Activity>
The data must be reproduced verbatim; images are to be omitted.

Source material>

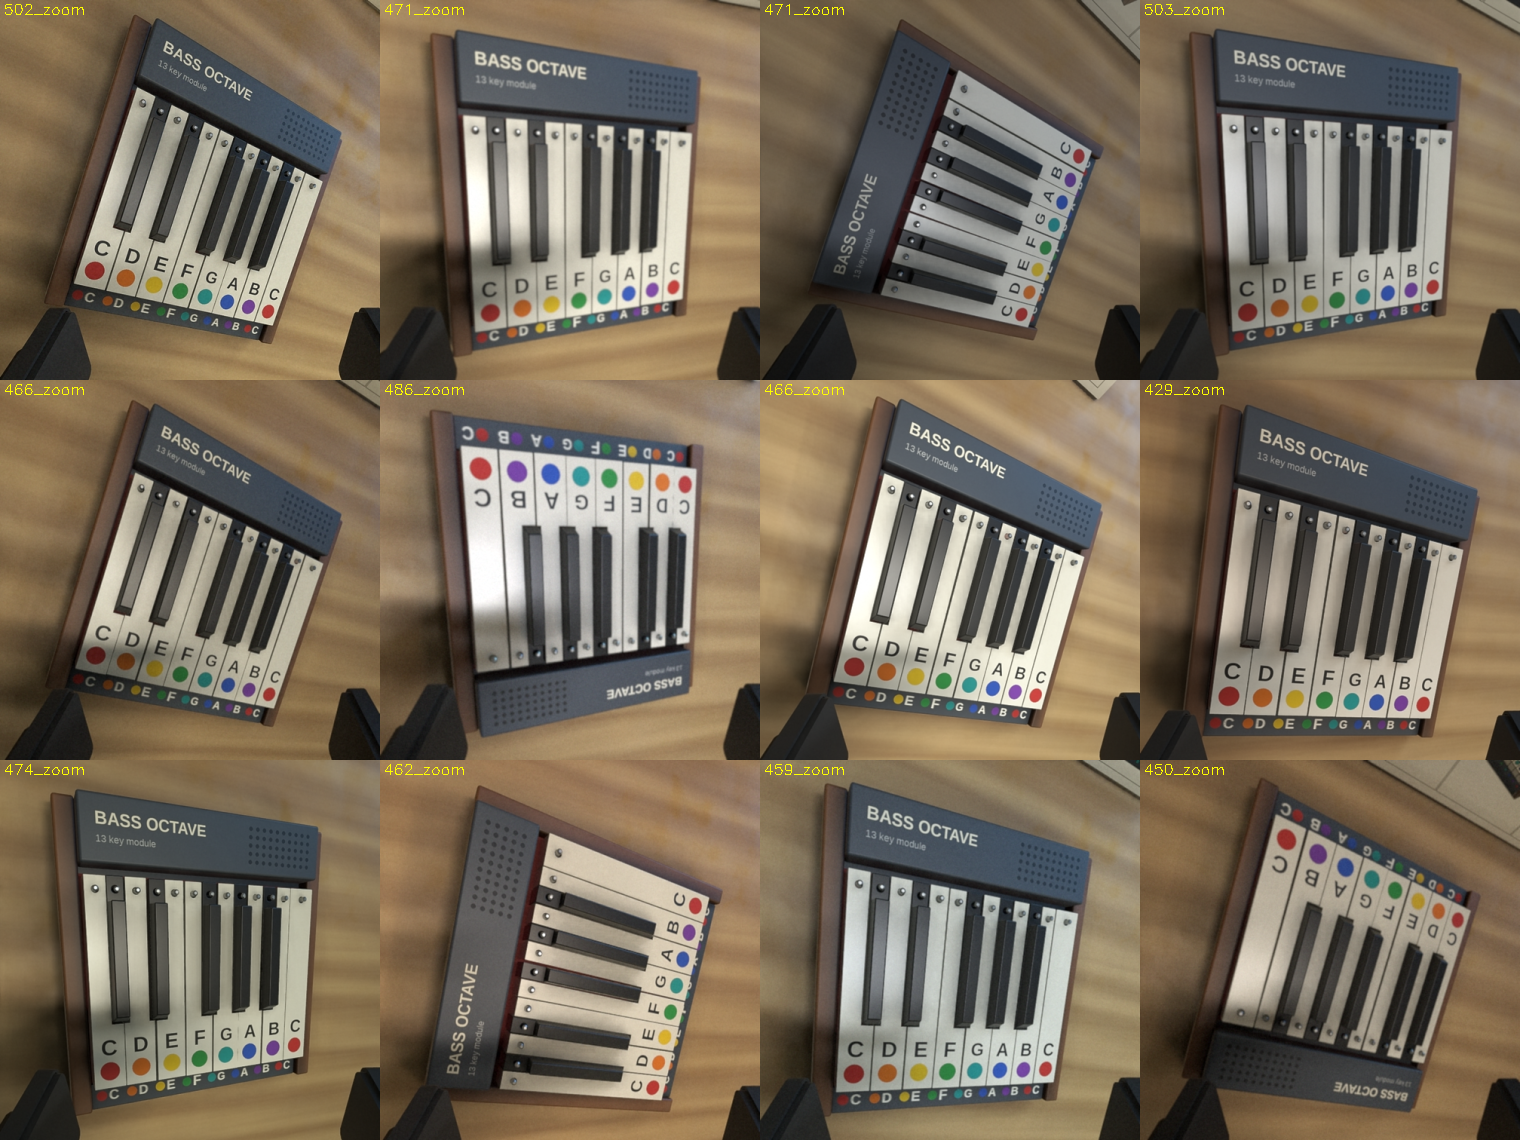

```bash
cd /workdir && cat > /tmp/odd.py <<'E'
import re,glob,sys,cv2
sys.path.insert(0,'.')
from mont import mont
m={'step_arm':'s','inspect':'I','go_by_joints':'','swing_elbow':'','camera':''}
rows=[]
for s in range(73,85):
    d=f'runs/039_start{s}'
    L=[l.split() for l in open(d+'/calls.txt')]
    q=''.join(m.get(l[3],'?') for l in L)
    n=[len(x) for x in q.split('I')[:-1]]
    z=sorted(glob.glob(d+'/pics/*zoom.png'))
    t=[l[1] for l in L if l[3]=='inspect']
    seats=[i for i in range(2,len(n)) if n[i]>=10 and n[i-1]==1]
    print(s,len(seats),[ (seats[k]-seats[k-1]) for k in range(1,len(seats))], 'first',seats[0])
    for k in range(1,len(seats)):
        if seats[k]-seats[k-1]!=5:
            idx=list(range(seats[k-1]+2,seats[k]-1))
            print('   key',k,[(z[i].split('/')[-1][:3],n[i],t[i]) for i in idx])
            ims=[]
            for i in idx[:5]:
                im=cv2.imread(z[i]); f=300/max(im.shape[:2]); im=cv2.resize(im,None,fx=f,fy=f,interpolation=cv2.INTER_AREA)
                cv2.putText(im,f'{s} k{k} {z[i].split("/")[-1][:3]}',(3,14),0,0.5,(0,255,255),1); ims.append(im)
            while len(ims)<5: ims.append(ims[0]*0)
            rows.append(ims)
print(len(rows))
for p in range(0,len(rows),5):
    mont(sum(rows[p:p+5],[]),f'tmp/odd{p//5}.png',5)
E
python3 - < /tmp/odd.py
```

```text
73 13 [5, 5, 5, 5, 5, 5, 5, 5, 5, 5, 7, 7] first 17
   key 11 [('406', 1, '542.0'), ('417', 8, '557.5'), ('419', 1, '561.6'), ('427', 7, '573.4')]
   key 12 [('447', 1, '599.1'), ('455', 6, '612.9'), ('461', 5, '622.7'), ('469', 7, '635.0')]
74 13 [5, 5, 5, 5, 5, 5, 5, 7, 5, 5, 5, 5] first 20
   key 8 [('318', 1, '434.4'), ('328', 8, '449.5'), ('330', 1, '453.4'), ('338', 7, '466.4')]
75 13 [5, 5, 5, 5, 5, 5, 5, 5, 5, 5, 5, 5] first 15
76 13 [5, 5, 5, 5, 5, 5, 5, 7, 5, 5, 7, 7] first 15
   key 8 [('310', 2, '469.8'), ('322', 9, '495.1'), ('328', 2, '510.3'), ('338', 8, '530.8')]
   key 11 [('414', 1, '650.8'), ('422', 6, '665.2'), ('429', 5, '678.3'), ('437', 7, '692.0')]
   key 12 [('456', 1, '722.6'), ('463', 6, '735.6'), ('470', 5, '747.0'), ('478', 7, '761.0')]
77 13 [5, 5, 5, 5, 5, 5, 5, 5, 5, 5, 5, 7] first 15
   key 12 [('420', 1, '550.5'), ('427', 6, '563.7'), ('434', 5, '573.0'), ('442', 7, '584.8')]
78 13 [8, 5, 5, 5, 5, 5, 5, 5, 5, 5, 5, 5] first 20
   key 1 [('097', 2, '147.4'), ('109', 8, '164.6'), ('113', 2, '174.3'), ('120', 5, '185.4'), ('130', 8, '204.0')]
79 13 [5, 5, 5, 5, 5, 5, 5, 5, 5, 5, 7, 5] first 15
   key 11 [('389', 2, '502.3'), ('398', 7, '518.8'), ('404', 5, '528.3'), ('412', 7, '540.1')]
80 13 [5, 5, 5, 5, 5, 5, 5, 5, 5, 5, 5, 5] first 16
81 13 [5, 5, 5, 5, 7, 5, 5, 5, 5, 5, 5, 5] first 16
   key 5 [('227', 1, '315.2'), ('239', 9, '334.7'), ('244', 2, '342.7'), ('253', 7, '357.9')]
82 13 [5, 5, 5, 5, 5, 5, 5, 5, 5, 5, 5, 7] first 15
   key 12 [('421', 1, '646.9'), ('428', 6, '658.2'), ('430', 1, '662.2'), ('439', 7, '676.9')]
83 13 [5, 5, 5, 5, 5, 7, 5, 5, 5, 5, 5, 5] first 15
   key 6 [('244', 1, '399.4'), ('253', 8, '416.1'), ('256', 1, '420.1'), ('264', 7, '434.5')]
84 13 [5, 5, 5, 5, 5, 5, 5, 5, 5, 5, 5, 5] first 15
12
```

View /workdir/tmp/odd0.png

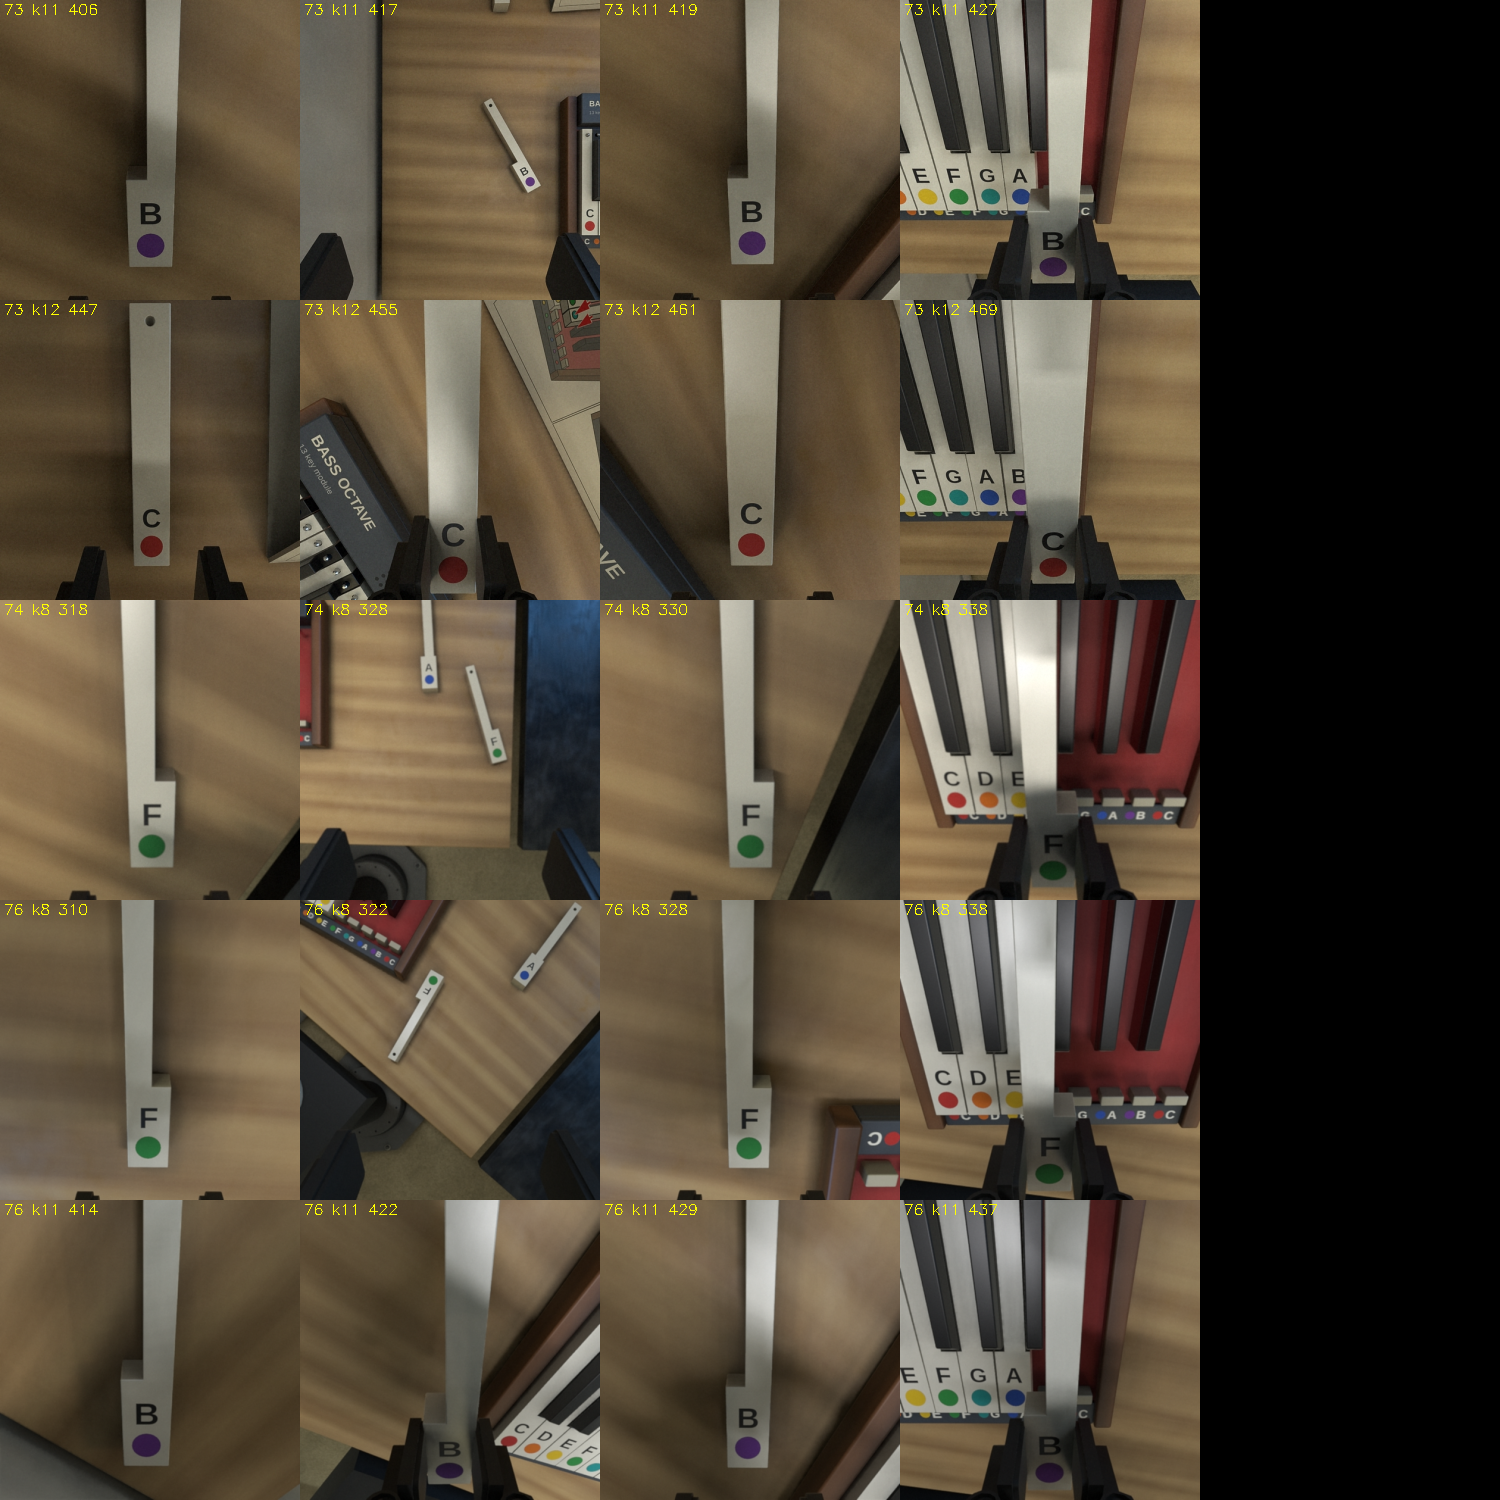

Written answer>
```bash
cd /workdir && cat > /tmp/odd.py <<'E'
import re,glob,sys,cv2
sys.path.insert(0,'.')
from mont import mont
m={'step_arm':'s','inspect':'I','go_by_joints':'','swing_elbow':'','camera':''}
rows=[]
for s in range(73,85):
    d=f'runs/039_start{s}'
    L=[l.split() for l in open(d+'/calls.txt')]
    q=''.join(m.get(l[3],'?') for l in L)
    n=[len(x) for x in q.split('I')[:-1]]
    z=sorted(glob.glob(d+'/pics/*zoom.png'))
    t=[l[1] for l in L if l[3]=='inspect']
    seats=[i for i in range(2,len(n)) if n[i]>=10 and n[i-1]==1]
    print(s,len(seats),[ (seats[k]-seats[k-1]) for k in range(1,len(seats))], 'first',seats[0])
    for k in range(1,len(seats)):
        if seats[k]-seats[k-1]!=5:
            idx=list(range(seats[k-1]+2,seats[k]-1))
            print('   key',k,[(z[i].split('/')[-1][:3],n[i],t[i]) for i in idx])
            ims=[]
            for i in idx[:5]:
                im=cv2.imread(z[i]); f=300/max(im.shape[:2]); im=cv2.resize(im,None,fx=f,fy=f,interpolation=cv2.INTER_AREA)
                cv2.putText(im,f'{s} k{k} {z[i].split("/")[-1][:3]}',(3,14),0,0.5,(0,255,255),1); ims.append(im)
            while len(ims)<5: ims.append(ims[0]*0)
            rows.append(ims)
print(len(rows))
for p in range(0,len(rows),5):
    mont(sum(rows[p:p+5],[]),f'tmp/odd{p//5}.png',5)
E
python3 - < /tmp/odd.py
```

```text
73 13 [5, 5, 5, 5, 5, 5, 5, 5, 5, 5, 7, 7] first 17
   key 11 [('406', 1, '542.0'), ('417', 8, '557.5'), ('419', 1, '561.6'), ('427', 7, '573.4')]
   key 12 [('447', 1, '599.1'), ('455', 6, '612.9'), ('461', 5, '622.7'), ('469', 7, '635.0')]
74 13 [5, 5, 5, 5, 5, 5, 5, 7, 5, 5, 5, 5] first 20
   key 8 [('318', 1, '434.4'), ('328', 8, '449.5'), ('330', 1, '453.4'), ('338', 7, '466.4')]
75 13 [5, 5, 5, 5, 5, 5, 5, 5, 5, 5, 5, 5] first 15
76 13 [5, 5, 5, 5, 5, 5, 5, 7, 5, 5, 7, 7] first 15
   key 8 [('310', 2, '469.8'), ('322', 9, '495.1'), ('328', 2, '510.3'), ('338', 8, '530.8')]
   key 11 [('414', 1, '650.8'), ('422', 6, '665.2'), ('429', 5, '678.3'), ('437', 7, '692.0')]
   key 12 [('456', 1, '722.6'), ('463', 6, '735.6'), ('470', 5, '747.0'), ('478', 7, '761.0')]
77 13 [5, 5, 5, 5, 5, 5, 5, 5, 5, 5, 5, 7] first 15
   key 12 [('420', 1, '550.5'), ('427', 6, '563.7'), ('434', 5, '573.0'), ('442', 7, '584.8')]
78 13 [8, 5, 5, 5, 5, 5, 5, 5, 5, 5, 5, 5] first 20
   key 1 [('097', 2, '147.4'), ('109', 8, '164.6'), ('113', 2, '174.3'), ('120', 5, '185.4'), ('130', 8, '204.0')]
79 13 [5, 5, 5, 5, 5, 5, 5, 5, 5, 5, 7, 5] first 15
   key 11 [('389', 2, '502.3'), ('398', 7, '518.8'), ('404', 5, '528.3'), ('412', 7, '540.1')]
80 13 [5, 5, 5, 5, 5, 5, 5, 5, 5, 5, 5, 5] first 16
81 13 [5, 5, 5, 5, 7, 5, 5, 5, 5, 5, 5, 5] first 16
   key 5 [('227', 1, '315.2'), ('239', 9, '334.7'), ('244', 2, '342.7'), ('253', 7, '357.9')]
82 13 [5, 5, 5, 5, 5, 5, 5, 5, 5, 5, 5, 7] first 15
   key 12 [('421', 1, '646.9'), ('428', 6, '658.2'), ('430', 1, '662.2'), ('439', 7, '676.9')]
83 13 [5, 5, 5, 5, 5, 7, 5, 5, 5, 5, 5, 5] first 15
   key 6 [('244', 1, '399.4'), ('253', 8, '416.1'), ('256', 1, '420.1'), ('264', 7, '434.5')]
84 13 [5, 5, 5, 5, 5, 5, 5, 5, 5, 5, 5, 5] first 15
12
```

View /workdir/tmp/odd0.png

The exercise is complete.